The SCUF H1 Headset Seems Like A Bad Deal

Official SCUF H1 marketing image.

Corsair bought SCUF Gaming, purveyor of premium customizable game controllers, at the beginning of 2020.

One of the first results of that partnership is the new SCUF H1 headset(official site here), and I don’t think it seems like a great buy. The headset starts at $129.99 in its base configuration, but if you kit it out with all of the extra options, it quickly approaches $175. And that’s before shipping.

That puts it within spitting distance of the $179 starting price of the Corsair Virtuoso, the headset that the H1 is based on. At first glance, this seems like a fine deal. You’re getting a Corsair Virtuoso, but for a little bit less money and with different color options and other small customizations.

Except you’re not getting anything close to a Virtuoso. The H1 is a wired-only 3.5mm headset, and cuts the wireless connection, USB hi-res connection, and RGB support of the Virtuoso models. These were some of the standout features of Corsair’s budget-priced flagship, which mostly succeeded at offering the premium frills of $300 headsets but at a much lower price (my original review here).

The pricing of the H1 puts it up against a huge swathe of tough competition. The sub $150 category is a mainstream price packed with so many excellent wireless and wired options. I’d rather have a Cloud II Wireless, Stealth 700, or a Roccat Elo 7.1 AIR before a cut-down edition of the Virtuoso. Wireless is the current growth market in gaming and general audio listening, and losing that option seems wild for a premium product that used to offer so many connection choices.

Hilariously, the H1 has the cheapest base-price of any currently-available SCUF product, a curiosity for a brand known for making high-end gaming goods. And the customization options aren’t that robust.

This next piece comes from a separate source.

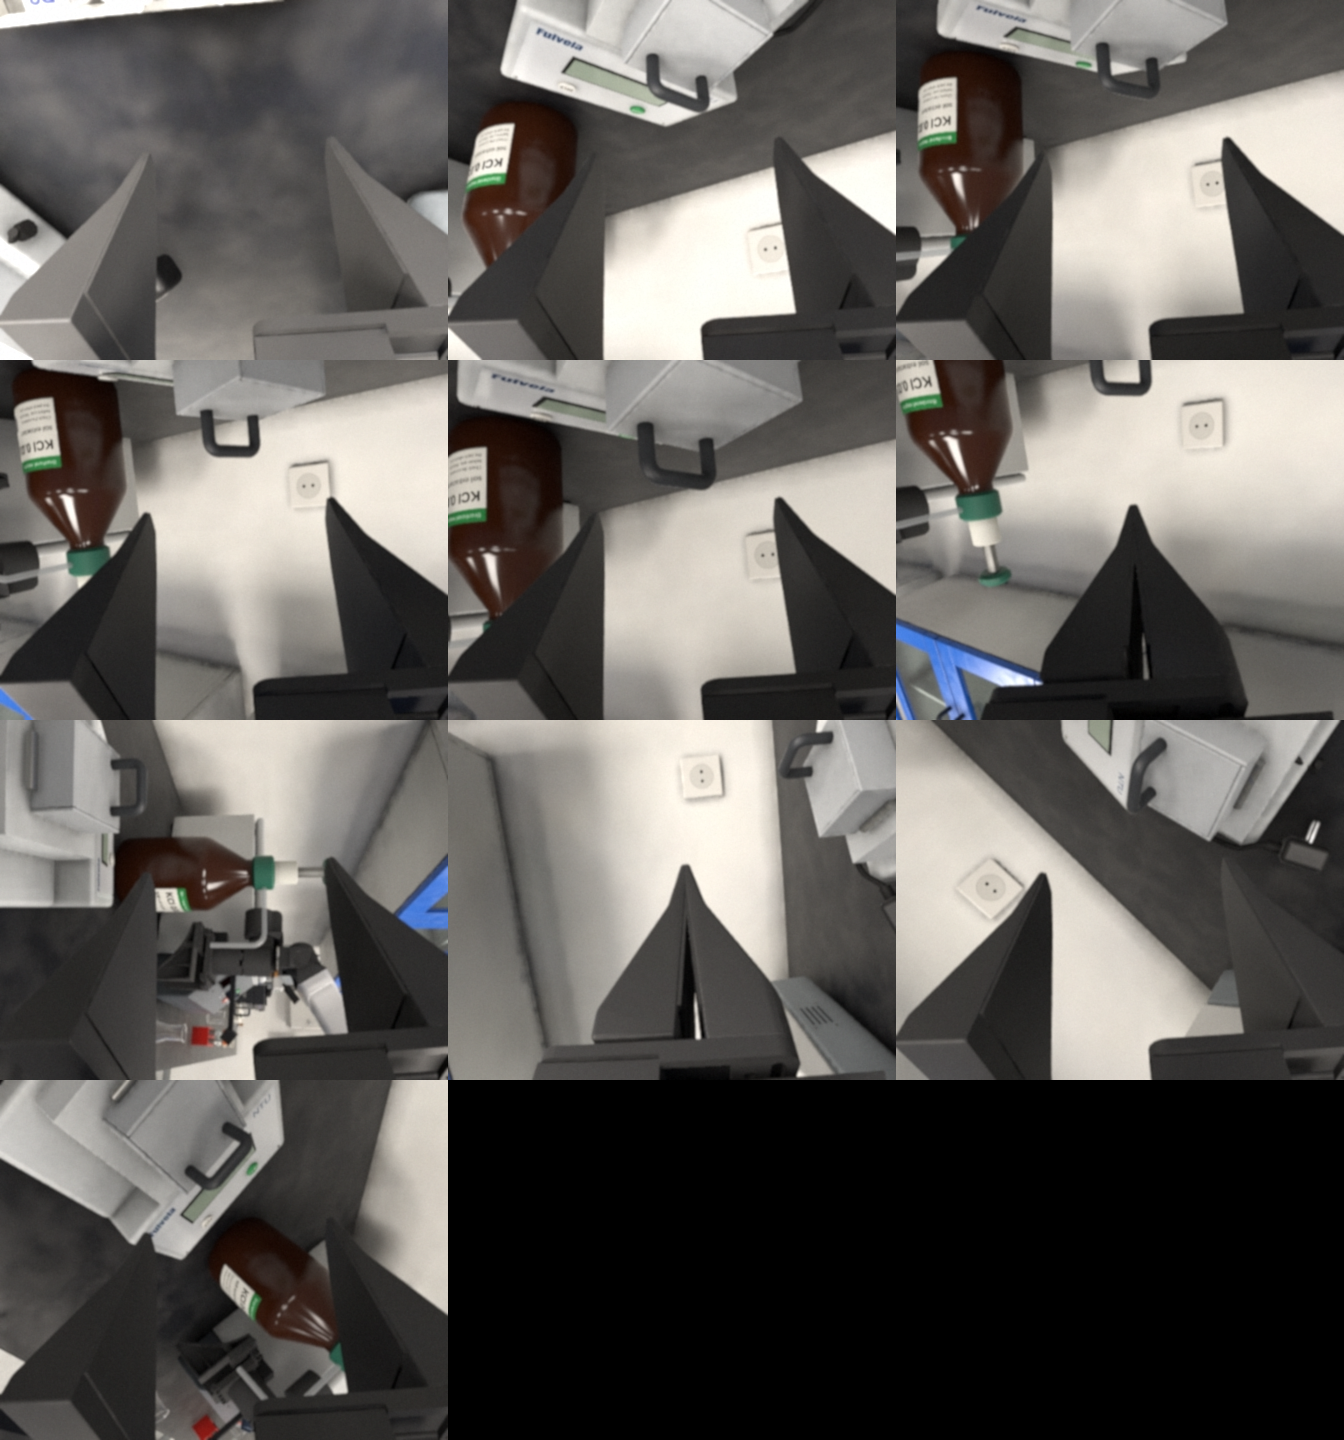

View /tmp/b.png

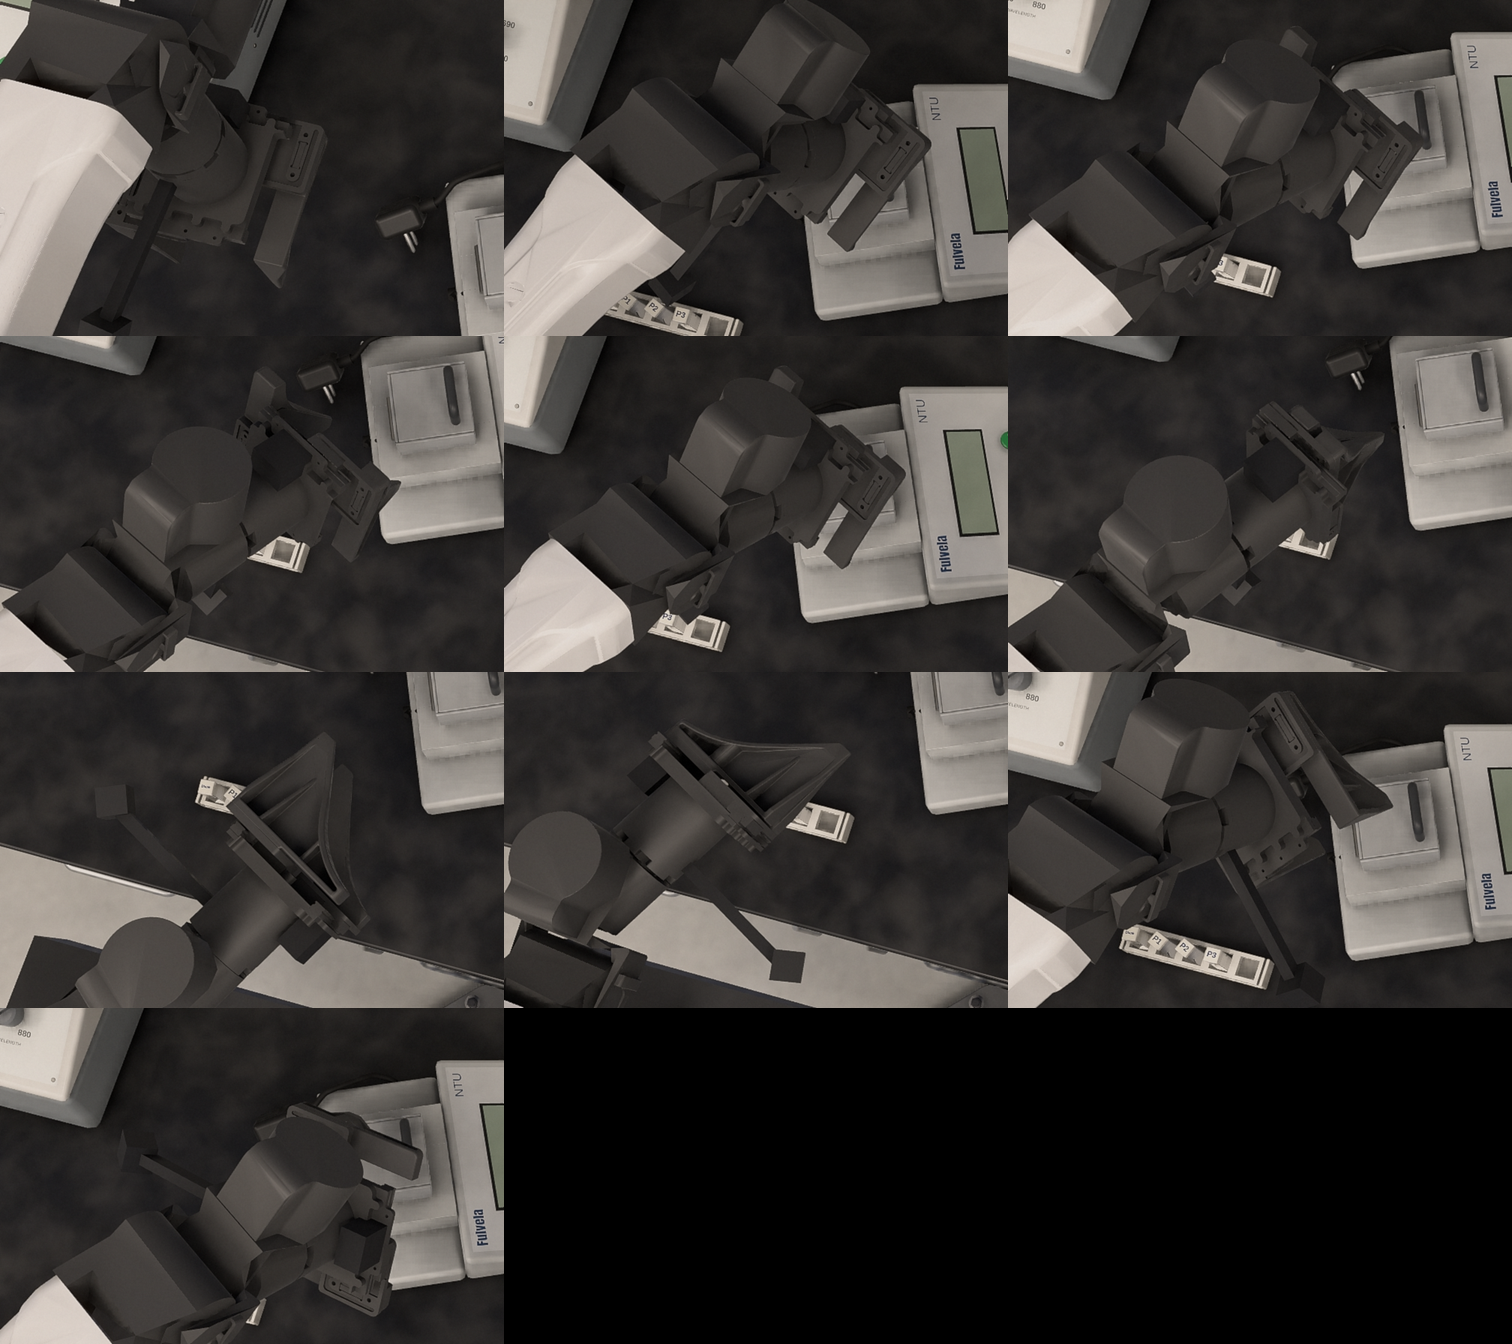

You can choose from a huge array of two whole base colors, black or white. You can choose hybrid velour ear pads or the original leatherette Virtuoso-style pads. You can customize the color of the ring around the magnetic speaker tags. Instead of the large and small mics offered on the Virtuoso SE and Virtuoso, you can pick from uni-directional or omni-directional capsules.

Getting this JPEG of the moon on your headset will cost you $20 extra. Official SCUF H1 marketing image.

I’m not sure why you’d ever want an omni-directional capsule on a premium headset mic, but hey! The option is here, and for the low price of $10, you can have some background room sound in your mic audio for no apparent reason.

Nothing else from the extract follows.